August 28, 2003
MOOT COURT
Off the hook - for now: Blair's balancing act at the Hutton inquiry was adept, but Iraq could yet be his undoing (Polly Toynbee, August 29, 2003, The Guardian)Deftly, he delivered a challenge to Hutton that was almost an affront. His words had an apparent ring of nobility when he said that if the BBC's allegation that he knowingly lied had been true, it would have "merited my resignation". "This was an attack that not only went to the heart of the office of prime minister but an attack on how our intelligence services operated ... and on the country as a whole."

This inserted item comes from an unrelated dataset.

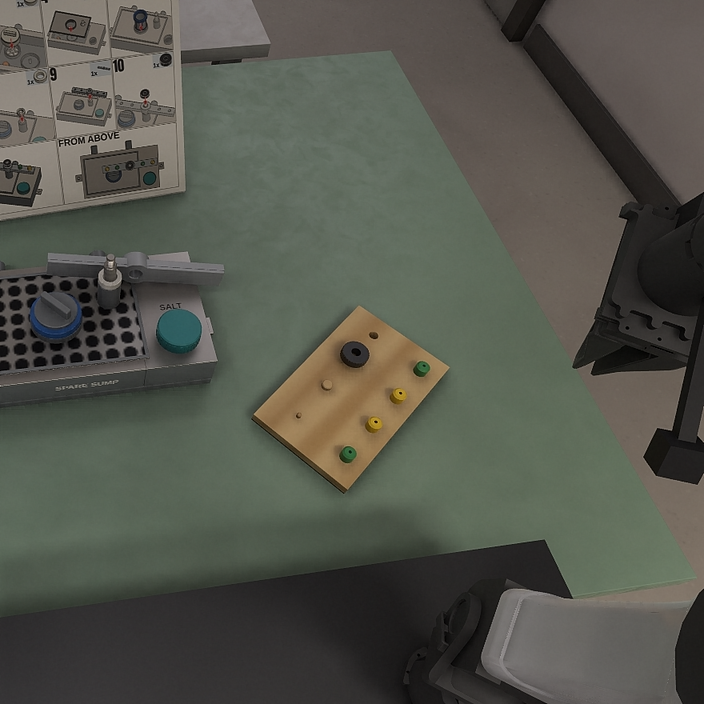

Yet on reflection, this resignation remark holds a knife to the throat of Lord Hutton - "Back me or sack me." It suggests, none too subtly, that if this inquiry finds the BBC in the right and Downing Street in the wrong, Hutton will have prime ministerial blood on his hands. That's the kind of thing that gives unelected judges the constitutional heebie-jeebies. How else could this be interpreted? Blair spoke in the past tense - "it would have merited my resignation" - as if the inquiry was already done and dusted, the conclusion foregone and any danger to himself long past. It might have been more politic to assume Lord Hutton still has to make up his mind about that, even if the evidence is swinging Blair's way.
One thing was clear from the back-to-back evidence yesterday of the prime minister and the chairman of the BBC, Gavyn Davies. The ferocity of the enmity between the two sides remains unabated, a pair of stags with antlers fatally locked. The battle is still on and it has not been cooled one iota by the still perplexing death that brought all this to a crisis.
There was a laugh among the press when Blair described a private telephone call with Davies, a last-ditch attempt to make peace at the top. His "compromise" proposal? That the BBC should admit their story was wrong, and the government would admit the BBC had the right to broadcast it!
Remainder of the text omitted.